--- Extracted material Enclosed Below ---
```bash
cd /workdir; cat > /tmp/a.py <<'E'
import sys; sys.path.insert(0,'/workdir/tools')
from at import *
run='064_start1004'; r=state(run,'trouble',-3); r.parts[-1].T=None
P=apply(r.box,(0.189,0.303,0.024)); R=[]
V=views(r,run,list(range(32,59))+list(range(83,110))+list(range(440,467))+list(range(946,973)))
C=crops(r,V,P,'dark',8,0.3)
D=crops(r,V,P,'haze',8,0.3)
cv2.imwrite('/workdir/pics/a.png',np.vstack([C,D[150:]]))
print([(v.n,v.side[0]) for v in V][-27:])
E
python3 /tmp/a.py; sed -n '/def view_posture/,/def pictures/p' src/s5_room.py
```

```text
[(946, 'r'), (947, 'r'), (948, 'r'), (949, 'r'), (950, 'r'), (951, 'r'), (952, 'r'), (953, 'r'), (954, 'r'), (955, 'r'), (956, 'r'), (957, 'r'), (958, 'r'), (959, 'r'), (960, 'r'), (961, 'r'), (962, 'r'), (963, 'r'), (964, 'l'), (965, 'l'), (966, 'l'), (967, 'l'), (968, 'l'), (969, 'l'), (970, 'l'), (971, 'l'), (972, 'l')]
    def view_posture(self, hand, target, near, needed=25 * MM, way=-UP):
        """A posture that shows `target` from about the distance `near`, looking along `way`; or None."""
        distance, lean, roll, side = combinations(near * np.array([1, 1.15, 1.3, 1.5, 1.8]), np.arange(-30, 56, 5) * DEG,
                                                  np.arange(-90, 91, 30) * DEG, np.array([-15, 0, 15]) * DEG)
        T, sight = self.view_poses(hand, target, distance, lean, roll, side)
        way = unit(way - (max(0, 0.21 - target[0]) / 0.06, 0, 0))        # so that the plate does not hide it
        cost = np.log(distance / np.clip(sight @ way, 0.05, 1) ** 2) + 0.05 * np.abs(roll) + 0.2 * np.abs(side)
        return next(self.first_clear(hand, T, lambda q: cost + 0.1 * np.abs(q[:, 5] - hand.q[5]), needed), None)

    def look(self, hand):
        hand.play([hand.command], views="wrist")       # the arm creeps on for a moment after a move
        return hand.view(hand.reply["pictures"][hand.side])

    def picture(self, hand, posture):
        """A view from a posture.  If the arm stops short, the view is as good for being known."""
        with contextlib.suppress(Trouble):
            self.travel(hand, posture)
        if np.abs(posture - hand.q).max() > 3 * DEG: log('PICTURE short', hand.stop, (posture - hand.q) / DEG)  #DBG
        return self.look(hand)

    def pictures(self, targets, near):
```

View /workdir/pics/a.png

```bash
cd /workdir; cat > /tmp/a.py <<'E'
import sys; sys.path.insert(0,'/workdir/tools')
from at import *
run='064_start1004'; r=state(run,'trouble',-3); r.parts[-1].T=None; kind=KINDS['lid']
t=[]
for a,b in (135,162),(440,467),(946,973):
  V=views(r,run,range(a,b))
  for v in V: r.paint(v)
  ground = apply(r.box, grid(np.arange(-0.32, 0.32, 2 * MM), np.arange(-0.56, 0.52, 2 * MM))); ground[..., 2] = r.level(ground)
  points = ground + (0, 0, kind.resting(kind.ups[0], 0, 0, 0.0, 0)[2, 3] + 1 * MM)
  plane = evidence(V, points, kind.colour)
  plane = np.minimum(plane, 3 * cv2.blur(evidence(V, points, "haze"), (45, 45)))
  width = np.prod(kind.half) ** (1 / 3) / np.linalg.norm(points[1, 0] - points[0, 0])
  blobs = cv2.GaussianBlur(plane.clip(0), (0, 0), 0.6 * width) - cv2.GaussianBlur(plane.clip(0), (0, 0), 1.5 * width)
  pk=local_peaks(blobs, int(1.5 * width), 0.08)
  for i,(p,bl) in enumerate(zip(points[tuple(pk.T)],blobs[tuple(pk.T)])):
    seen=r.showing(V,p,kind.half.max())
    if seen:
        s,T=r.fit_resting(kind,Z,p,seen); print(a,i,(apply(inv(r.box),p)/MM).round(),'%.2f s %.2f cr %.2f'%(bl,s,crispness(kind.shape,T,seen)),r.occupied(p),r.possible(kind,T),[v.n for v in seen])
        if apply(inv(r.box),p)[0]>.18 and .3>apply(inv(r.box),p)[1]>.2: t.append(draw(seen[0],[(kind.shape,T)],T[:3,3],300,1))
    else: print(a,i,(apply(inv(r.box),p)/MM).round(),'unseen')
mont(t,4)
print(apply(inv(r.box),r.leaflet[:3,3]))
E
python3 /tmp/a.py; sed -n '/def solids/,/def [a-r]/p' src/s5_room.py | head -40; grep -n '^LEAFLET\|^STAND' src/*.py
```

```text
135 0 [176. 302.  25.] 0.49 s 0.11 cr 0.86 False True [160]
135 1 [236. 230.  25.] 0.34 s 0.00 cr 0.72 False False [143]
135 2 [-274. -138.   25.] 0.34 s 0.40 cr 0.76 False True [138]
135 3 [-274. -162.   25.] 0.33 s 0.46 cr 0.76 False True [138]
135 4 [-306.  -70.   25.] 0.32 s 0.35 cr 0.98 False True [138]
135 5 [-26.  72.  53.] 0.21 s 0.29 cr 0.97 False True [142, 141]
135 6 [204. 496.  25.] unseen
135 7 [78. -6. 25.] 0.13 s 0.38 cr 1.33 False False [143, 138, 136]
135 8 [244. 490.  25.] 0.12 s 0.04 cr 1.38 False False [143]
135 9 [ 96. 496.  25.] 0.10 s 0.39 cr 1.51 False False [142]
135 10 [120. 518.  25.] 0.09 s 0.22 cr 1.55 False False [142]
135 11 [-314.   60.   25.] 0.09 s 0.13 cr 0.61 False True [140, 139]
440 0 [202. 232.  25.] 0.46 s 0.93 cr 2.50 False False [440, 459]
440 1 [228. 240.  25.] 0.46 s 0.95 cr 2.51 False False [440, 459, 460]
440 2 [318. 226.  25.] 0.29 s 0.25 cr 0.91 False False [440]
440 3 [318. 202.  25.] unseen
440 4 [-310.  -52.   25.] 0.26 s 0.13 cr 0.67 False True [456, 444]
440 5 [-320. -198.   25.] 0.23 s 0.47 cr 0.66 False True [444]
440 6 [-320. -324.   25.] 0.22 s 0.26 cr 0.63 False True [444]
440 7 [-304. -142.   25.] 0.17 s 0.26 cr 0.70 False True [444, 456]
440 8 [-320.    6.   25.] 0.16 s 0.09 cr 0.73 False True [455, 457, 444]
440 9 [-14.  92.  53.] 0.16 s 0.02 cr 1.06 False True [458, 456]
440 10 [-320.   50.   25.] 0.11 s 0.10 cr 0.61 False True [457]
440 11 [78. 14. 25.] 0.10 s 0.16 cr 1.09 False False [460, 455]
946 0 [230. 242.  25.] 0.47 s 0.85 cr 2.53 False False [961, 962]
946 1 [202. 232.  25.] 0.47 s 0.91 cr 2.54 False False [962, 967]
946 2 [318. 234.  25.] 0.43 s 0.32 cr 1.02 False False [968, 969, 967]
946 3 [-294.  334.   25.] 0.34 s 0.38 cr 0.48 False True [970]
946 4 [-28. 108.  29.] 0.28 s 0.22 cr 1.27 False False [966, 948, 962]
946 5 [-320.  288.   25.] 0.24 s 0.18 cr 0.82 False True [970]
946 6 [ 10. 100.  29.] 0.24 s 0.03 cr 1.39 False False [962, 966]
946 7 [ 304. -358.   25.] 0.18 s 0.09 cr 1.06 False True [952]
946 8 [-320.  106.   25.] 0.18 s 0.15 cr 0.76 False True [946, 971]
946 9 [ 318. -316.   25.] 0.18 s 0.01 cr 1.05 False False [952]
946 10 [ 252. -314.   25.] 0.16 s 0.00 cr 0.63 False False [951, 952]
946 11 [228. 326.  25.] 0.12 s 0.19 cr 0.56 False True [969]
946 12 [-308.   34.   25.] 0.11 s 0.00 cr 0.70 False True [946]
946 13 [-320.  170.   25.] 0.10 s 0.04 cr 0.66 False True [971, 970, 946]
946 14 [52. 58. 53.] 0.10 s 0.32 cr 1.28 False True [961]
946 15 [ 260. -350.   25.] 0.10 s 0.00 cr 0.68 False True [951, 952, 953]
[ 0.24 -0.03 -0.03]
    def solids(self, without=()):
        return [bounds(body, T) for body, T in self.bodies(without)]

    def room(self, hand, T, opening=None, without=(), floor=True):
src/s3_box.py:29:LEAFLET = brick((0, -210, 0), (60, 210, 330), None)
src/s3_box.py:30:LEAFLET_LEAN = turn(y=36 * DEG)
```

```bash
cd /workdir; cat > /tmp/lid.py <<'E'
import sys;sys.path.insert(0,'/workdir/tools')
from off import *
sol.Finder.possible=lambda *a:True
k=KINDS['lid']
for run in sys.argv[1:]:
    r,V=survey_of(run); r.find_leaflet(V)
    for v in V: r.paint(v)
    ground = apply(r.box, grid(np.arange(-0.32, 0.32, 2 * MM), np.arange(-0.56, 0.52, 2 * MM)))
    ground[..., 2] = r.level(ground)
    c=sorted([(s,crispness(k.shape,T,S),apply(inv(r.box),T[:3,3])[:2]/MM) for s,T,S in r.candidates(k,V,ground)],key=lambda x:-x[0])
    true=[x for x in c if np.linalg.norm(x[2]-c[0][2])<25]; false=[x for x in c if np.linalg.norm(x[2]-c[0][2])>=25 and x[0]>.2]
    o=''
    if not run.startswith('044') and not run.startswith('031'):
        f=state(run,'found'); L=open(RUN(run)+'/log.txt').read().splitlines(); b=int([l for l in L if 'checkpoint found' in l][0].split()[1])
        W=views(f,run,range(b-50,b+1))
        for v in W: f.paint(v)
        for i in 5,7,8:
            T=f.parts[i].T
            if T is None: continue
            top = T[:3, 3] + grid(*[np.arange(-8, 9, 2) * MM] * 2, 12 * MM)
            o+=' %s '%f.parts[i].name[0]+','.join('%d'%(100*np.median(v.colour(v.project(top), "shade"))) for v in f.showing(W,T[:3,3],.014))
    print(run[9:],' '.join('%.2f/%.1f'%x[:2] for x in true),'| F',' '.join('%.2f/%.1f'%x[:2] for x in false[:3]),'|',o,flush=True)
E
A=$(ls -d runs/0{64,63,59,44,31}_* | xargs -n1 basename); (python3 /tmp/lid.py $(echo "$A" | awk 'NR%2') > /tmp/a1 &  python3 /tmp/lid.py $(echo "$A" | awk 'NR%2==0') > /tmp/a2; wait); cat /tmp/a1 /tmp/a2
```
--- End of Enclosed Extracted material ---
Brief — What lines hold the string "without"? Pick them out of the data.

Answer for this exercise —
    def solids(self, without=()):
        return [bounds(body, T) for body, T in self.bodies(without)]
    def room(self, hand, T, opening=None, without=(), floor=True):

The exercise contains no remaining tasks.